Nessa altura, pergunta o autor: qual é a mensagem? E, responde: “Aprender com seus sucessos e erros, sem jamais renunciar a uma abordagem científica, sem jamais ceder nem à euforia nem ao pânico. O que de pior pode acontecer, em caso de crise, é renunciar aos conhecimentos adquiridos para recair nas paixões ideológicas”. Essas paixões, lembra, no século passado implicaram em “matança maior que qualquer epidemia”,
A comprovação da tese antes resumida começa pela demonstração dos notáveis avanços alcançados pela ciência econômica, possibilitando a melhor compreensão dos motores do crescimento. À luz dessa compreensão, Sorman empreende o balanço da globalização. Esse balanço é suficientemente abrangente para incluir não apenas os emergentes, como é de praxe, mas os continentes tradicionalmente retardatários e mesmo o Leste Europeu.

Igualmente inovadora é a análise do que denomina de declínio da Europa, isto é, o fato de que a criação da Comunidade não se tenha traduzido na disseminação do dinamismo apresentado pela Alemanha mas da contaminação do conjunto pelos “lanterninhas”. Acredita e irá tentar comprova-lo que corresponde a “fenômeno sem mistério” para os economistas. Como expositor de reconhecida competência, Sorman produz, também aqui, demonstração convincente do que afirma.

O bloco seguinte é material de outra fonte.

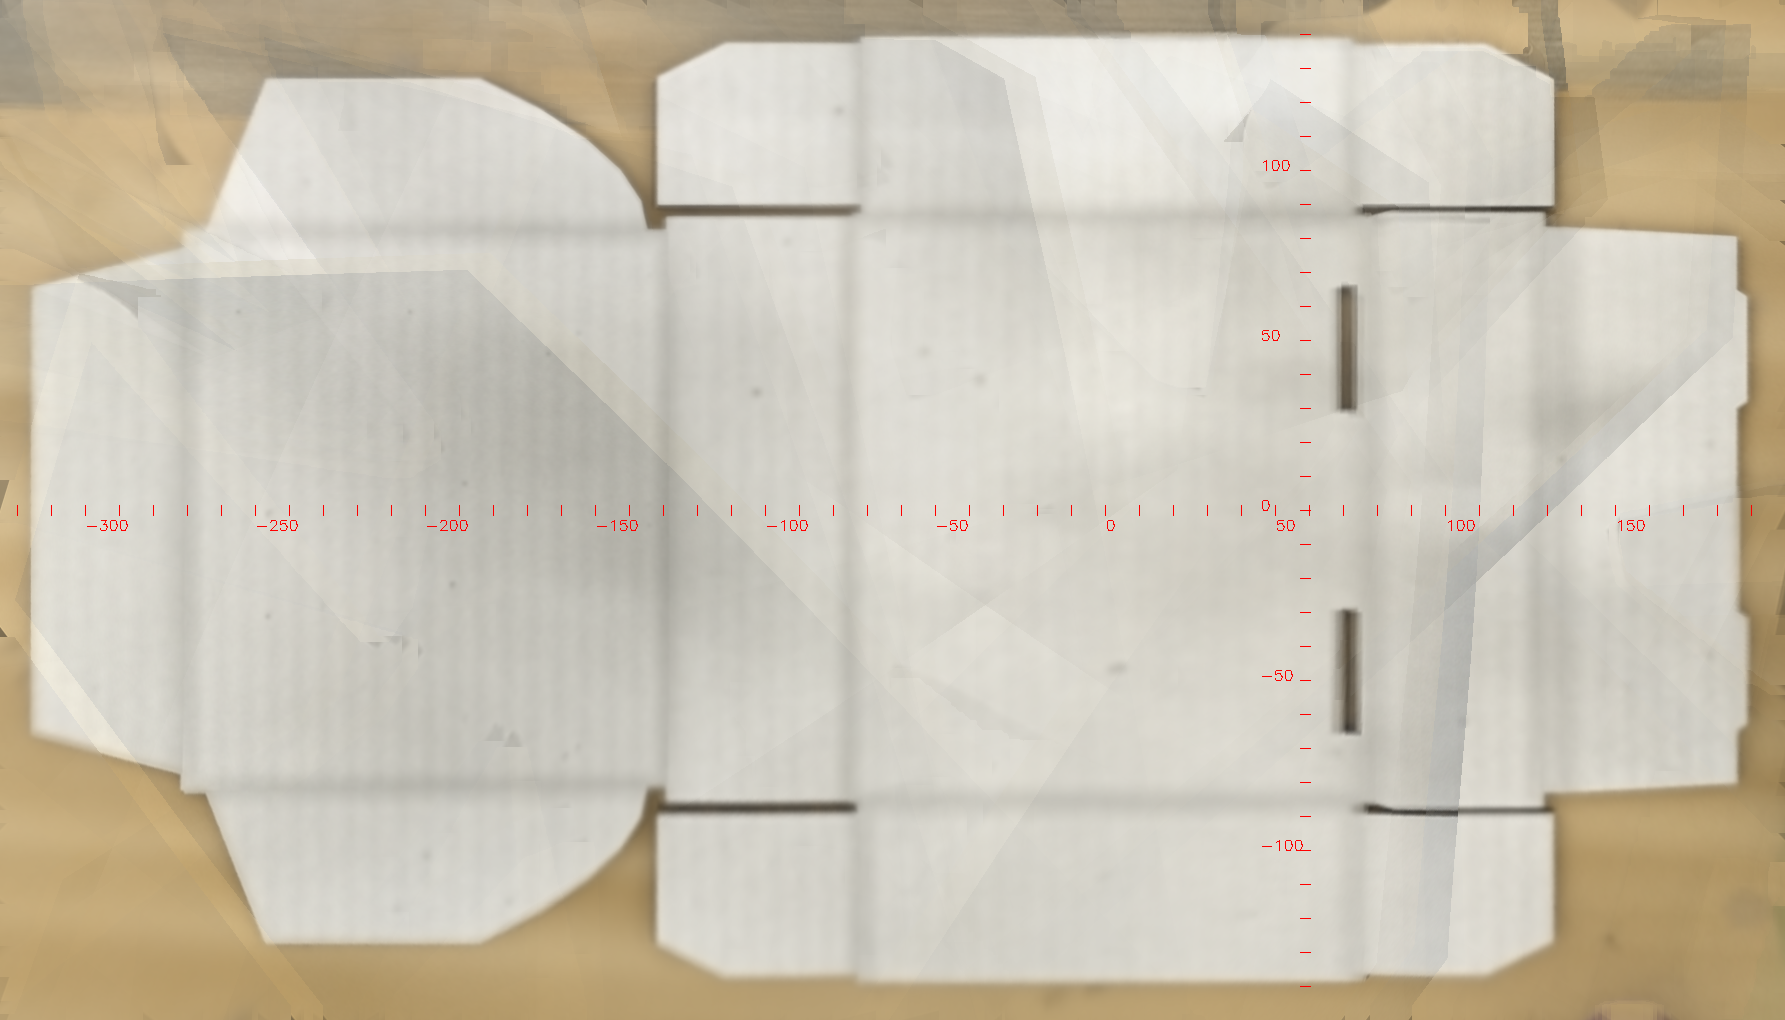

A conclusão central da obra acha-se formulada deste modo: a despeito das preferências políticas e das discórdias teóricas, a economia tornou-se uma ciência ancorada numa base de conhecimento e experiências incontestáveis. Sintetiza em dez teses o que conteria de consensual.


Guy Sorman
Nascido em Paris, em 1944, Guy Sorman é professor do Instituto de Ciência Política conhecido pela sigla em francês sciensepô e tem ministrado cursos em universidades norte-americanas, Stanford entre elas. Colabora regularmente nos principais jornais franceses, artigos transcritos em periódicos de diversos países. Tem publicado ensaios notáveis no site www.city-journal.org, mantido pelo Manhattan Institute for Political Research, sediado em New York. Seu último ensaio, dedicado ao Japão depois da última catástrofe natural, parte da tese de que “o país, com a classe de sempre, continuará sendo a principal potência asiática”.